All that "state" includes "where you left off" and the like. What
isn't preserved across sessions by the software needs to be preserved
across sessions in your head, adding to the mental burden of the task,
in a way that get vastly worse with frequent exits and restarts.

Versus in Windows where you'll task-switch less often and when you do,
you aren't actually exiting anything, generally. You just tab away and
back and it should be how you left it. Insertion point in the same
place and all.

It would be silly if it were true. But it's not. See preceding
discussion.

Are you calling me a liar?

I suppose you'll now tell me there's a way for mutt (or vi) to be told
to change directory, but if there is, it's by no means obvious.
(Changing directories in a dependent shell process won't change it for
the parent process, so executing a "cd" in a sub-shell spawned from
the editor will be of no use. So simply using your "run external
command" arcane key combination to run "cd" the way you did to run
"ls" won't do the job.)

So you do know something about how Unix works. Duly noted.

I know something about how command line shells work in general, and
some unix command names, at any rate. :) (The environment-inheritance
behavior I describe is identical in MS-DOS, although the directory
listing command is "dir" rather than "ls".)

All of these tools of course can find files either using pathnames
relative to the current directory or full pathnames, usually with
"~" expandable to the user's home directory.

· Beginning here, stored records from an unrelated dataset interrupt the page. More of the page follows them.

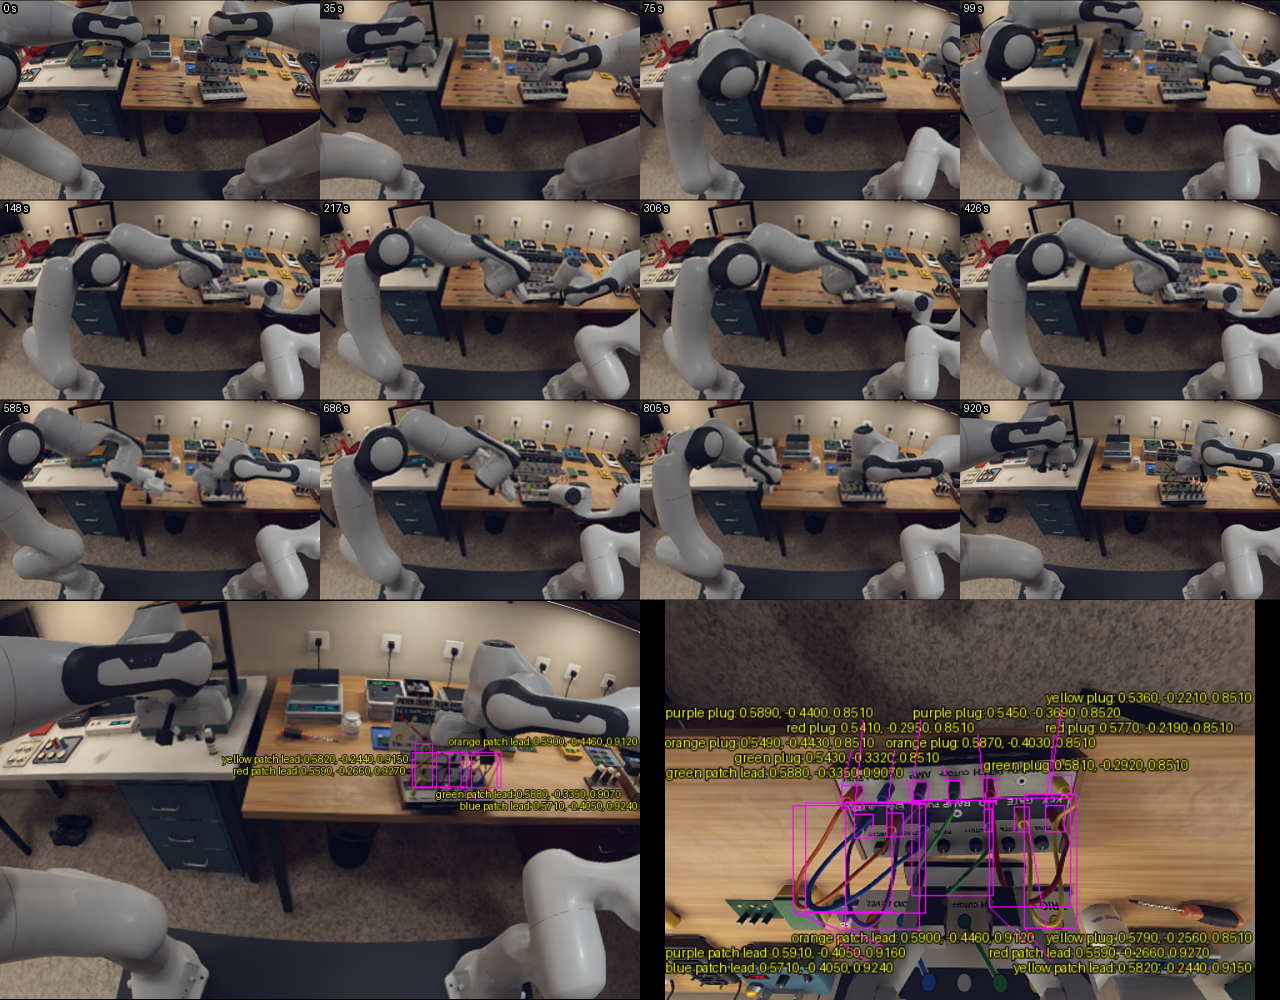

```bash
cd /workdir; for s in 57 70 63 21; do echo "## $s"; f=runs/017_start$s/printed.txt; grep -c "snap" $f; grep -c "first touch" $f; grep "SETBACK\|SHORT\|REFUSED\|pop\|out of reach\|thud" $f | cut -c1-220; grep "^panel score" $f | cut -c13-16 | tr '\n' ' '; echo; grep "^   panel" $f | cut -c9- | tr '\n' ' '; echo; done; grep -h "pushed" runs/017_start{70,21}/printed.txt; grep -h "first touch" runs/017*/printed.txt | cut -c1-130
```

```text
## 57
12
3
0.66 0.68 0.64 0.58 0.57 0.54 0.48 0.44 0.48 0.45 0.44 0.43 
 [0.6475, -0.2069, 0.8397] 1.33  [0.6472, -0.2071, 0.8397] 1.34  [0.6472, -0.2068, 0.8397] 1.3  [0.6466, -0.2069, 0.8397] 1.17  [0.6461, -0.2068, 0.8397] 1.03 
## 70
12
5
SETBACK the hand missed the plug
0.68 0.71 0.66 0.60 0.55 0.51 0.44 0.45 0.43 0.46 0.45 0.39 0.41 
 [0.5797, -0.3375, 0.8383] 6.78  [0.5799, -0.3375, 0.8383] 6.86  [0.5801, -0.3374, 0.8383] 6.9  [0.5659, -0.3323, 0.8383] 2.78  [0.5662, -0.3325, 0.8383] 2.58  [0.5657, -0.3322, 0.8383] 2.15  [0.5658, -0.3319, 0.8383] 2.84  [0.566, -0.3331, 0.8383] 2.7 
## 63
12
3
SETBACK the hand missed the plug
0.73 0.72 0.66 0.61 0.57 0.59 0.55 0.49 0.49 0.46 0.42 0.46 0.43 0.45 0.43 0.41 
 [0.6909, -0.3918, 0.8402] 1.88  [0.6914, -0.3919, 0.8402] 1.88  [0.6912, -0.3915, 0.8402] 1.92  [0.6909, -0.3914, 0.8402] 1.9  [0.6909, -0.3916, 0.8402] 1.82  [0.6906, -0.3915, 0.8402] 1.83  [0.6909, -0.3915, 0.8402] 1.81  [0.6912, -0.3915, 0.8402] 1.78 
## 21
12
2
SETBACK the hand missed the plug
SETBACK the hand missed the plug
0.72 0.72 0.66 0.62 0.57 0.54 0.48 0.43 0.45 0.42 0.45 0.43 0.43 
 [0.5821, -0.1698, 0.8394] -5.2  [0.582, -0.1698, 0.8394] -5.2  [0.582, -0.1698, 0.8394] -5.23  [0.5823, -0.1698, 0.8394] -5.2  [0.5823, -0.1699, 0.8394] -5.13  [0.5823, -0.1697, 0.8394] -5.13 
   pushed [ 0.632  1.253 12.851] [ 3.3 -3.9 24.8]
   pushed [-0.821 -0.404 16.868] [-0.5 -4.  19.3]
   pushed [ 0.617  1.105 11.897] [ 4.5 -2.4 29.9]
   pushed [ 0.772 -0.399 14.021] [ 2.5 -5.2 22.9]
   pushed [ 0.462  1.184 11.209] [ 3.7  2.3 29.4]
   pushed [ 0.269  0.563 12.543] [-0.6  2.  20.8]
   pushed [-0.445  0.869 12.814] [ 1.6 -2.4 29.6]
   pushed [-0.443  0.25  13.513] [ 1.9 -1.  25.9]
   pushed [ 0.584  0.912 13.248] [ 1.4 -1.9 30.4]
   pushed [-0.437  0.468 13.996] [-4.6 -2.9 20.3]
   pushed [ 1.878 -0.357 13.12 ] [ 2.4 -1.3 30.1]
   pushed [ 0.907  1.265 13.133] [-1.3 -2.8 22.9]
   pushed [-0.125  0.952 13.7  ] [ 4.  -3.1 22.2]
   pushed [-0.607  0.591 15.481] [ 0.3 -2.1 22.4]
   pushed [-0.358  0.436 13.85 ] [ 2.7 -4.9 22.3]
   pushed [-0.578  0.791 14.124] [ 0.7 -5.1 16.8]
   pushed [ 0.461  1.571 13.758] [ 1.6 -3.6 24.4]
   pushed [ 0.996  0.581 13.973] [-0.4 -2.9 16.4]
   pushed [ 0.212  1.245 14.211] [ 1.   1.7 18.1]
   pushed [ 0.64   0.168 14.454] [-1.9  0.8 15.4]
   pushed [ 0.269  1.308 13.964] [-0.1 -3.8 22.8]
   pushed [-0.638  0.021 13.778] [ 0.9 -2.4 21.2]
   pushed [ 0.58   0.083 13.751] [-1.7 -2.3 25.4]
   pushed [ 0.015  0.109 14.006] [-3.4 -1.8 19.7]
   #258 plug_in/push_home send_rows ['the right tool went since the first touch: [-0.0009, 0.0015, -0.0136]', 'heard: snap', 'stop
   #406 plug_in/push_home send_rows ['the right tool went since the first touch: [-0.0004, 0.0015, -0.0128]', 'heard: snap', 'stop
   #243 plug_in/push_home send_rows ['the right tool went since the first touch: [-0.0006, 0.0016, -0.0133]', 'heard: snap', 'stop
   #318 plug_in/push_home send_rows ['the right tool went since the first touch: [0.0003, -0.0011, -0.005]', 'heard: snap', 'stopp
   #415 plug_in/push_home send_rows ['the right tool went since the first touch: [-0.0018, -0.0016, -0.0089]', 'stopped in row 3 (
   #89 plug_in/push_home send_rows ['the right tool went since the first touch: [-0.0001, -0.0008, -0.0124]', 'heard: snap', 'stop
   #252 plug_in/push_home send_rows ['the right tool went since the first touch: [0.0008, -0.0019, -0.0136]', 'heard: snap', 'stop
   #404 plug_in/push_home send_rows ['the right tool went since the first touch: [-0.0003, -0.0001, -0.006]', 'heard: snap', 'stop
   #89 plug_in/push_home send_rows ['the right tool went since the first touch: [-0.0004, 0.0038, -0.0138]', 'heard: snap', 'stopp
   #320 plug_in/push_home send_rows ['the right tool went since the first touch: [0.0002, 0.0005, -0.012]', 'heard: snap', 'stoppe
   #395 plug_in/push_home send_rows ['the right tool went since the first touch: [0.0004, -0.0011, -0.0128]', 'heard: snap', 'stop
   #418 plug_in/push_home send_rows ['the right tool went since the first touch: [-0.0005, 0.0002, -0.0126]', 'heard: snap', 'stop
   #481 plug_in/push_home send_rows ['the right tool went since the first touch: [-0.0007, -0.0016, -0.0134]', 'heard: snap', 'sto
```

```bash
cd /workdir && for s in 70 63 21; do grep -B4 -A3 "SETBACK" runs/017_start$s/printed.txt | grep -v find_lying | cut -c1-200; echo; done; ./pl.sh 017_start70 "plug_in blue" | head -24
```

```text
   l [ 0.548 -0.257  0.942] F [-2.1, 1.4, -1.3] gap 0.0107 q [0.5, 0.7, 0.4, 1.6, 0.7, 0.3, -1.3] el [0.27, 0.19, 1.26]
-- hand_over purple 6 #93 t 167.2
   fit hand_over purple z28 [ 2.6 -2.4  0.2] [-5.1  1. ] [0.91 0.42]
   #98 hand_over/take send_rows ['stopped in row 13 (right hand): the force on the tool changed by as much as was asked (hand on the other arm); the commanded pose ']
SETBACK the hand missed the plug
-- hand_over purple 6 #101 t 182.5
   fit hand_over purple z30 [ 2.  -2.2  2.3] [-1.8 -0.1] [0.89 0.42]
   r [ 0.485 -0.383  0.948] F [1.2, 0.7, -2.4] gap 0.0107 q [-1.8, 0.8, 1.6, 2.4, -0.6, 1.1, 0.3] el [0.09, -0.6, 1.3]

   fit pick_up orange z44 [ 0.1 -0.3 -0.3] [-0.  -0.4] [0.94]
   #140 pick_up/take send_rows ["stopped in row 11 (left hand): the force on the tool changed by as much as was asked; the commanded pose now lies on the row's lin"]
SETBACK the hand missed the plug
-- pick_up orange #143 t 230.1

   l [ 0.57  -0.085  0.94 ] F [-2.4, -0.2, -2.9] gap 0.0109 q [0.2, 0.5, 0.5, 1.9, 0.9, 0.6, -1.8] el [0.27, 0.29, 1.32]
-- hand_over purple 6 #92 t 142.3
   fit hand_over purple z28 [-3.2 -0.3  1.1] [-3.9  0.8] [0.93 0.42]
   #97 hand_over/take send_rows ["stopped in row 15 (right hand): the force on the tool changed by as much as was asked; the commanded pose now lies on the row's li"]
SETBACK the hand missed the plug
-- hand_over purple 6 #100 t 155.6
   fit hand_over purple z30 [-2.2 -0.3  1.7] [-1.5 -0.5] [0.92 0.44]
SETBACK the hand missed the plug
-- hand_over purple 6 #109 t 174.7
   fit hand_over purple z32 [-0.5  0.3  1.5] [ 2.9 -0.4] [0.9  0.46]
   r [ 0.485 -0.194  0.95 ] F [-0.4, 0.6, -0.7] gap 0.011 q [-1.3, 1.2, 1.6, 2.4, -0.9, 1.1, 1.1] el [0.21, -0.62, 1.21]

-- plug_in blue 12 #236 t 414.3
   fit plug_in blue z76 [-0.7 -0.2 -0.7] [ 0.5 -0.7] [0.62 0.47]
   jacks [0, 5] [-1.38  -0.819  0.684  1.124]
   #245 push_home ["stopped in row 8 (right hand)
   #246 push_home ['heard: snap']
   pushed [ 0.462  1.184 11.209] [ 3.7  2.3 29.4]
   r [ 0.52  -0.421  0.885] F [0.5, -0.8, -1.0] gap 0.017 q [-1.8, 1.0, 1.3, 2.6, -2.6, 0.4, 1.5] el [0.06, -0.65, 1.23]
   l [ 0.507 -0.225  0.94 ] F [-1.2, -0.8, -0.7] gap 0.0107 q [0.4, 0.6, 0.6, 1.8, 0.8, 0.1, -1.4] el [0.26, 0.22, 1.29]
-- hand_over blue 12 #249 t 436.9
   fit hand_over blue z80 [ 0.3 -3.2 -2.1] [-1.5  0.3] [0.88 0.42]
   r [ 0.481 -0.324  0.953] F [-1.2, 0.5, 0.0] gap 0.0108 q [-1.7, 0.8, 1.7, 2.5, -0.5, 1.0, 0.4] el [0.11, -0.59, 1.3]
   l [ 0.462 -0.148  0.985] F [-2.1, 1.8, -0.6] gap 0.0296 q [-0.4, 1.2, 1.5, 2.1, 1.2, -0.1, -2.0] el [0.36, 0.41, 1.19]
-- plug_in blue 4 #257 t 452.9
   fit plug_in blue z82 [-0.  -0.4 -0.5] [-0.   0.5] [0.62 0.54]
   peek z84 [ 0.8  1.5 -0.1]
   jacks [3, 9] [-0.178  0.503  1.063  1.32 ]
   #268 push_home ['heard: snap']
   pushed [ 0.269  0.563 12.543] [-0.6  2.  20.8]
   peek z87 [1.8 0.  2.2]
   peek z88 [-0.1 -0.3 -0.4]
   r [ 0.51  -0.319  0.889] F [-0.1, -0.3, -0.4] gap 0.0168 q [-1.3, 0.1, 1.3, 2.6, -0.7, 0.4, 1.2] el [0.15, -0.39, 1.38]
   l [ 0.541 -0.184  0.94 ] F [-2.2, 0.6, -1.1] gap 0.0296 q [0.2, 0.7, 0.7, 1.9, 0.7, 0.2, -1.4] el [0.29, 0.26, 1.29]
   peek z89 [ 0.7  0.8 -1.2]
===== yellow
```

If you're willing to navigate the filesystem blind, of course. But
that way lies frustration, hair-pulling, "file not found" errors by
the bushel, and madness.

If that's at all a concern, one performs the search-and-replace with
options that show each change and ask whether you want to perform it.

So much for automation though.

I've often thought it would be nice if an OS provided a framework of
interfaces and default implementations for things like file dialogs,
text boxes, and suchlike, but allowed third-party implementations, and
provided a way to set the system default, as well as overrides for
particular applications if so desired. Of course there'd have to be a
basic GUI tool to set and modify these that worked independently of
them, in case things got gummed up and you had to fix it.

I was agreeing with you right up to that last sentence. :-)

Why? The need for a "rescue tool" that won't be taken down by the very
problem it's supposed to help you fix seems obvious to me...

It was the mention of GUI that set me off. Sort of a :-).

But not "file dialogs"? I mentioned those well before "that last
sentence". ;)

Well if it just needs to be static text, surely copy and paste is
faster and more controllable than :r!ls ... or whatever?

No. Copy and paste requires switching between windows, at least.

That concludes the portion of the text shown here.